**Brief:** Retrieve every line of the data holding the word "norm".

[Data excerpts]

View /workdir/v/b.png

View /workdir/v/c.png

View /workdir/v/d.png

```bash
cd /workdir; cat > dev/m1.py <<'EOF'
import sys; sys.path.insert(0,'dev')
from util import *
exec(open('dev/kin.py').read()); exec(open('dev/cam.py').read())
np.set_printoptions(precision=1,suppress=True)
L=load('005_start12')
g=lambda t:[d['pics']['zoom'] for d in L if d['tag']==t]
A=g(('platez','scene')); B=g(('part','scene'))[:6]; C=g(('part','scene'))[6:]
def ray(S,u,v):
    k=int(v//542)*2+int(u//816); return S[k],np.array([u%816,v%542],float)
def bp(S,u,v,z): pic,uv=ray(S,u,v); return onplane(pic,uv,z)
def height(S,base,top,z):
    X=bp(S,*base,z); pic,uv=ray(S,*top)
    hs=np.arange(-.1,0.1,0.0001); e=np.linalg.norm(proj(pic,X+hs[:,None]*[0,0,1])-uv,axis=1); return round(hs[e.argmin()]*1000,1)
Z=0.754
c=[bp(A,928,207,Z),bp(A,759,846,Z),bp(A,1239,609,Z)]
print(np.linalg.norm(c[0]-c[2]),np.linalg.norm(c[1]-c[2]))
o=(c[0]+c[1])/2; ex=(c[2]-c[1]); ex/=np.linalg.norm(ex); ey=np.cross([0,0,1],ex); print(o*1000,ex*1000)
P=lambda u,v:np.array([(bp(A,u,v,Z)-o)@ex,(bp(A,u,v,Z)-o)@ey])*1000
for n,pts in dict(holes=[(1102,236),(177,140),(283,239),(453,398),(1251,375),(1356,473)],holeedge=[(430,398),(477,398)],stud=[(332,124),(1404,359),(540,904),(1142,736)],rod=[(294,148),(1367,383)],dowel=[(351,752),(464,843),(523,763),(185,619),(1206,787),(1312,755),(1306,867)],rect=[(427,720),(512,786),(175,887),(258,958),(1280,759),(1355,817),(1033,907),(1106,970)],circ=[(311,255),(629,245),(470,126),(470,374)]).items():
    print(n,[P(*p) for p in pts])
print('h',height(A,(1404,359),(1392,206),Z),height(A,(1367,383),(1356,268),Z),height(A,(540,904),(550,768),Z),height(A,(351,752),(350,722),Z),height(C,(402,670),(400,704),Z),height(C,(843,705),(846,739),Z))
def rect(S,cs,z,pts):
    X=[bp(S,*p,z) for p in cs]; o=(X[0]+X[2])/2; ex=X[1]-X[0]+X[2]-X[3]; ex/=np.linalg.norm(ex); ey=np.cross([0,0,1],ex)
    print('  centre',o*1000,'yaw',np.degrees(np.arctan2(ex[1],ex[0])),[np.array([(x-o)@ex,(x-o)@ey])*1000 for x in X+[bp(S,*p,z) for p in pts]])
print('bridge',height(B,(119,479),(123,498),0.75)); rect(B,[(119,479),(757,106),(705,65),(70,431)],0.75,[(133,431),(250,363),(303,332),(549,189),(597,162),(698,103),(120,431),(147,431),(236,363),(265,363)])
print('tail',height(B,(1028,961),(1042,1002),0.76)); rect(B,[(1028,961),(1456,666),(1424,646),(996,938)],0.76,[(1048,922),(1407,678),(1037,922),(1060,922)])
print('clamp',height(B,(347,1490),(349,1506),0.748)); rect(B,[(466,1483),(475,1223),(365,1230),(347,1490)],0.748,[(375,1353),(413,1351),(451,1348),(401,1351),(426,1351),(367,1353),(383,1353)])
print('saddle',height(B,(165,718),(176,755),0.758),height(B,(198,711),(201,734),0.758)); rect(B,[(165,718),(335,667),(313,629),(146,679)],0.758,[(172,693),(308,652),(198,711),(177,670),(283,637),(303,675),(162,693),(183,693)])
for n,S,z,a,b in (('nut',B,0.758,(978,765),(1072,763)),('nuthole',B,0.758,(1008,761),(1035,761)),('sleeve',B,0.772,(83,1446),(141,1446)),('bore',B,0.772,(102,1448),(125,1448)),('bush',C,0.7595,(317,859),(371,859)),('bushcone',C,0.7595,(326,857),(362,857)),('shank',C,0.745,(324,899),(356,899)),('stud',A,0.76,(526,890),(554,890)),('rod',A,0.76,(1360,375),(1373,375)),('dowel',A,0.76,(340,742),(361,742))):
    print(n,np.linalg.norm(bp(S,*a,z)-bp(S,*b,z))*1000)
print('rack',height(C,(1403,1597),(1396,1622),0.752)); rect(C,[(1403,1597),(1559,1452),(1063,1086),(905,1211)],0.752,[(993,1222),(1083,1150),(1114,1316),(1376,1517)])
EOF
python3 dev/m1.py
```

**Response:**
    hs=np.arange(-.1,0.1,0.0001); e=np.linalg.norm(proj(pic,X+hs[:,None]*[0,0,1])-uv,axis=1); return round(hs[e.argmin()]*1000,1)
print(np.linalg.norm(c[0]-c[2]),np.linalg.norm(c[1]-c[2]))
o=(c[0]+c[1])/2; ex=(c[2]-c[1]); ex/=np.linalg.norm(ex); ey=np.cross([0,0,1],ex); print(o*1000,ex*1000)
    X=[bp(S,*p,z) for p in cs]; o=(X[0]+X[2])/2; ex=X[1]-X[0]+X[2]-X[3]; ex/=np.linalg.norm(ex); ey=np.cross([0,0,1],ex)
    print(n,np.linalg.norm(bp(S,*a,z)-bp(S,*b,z))*1000)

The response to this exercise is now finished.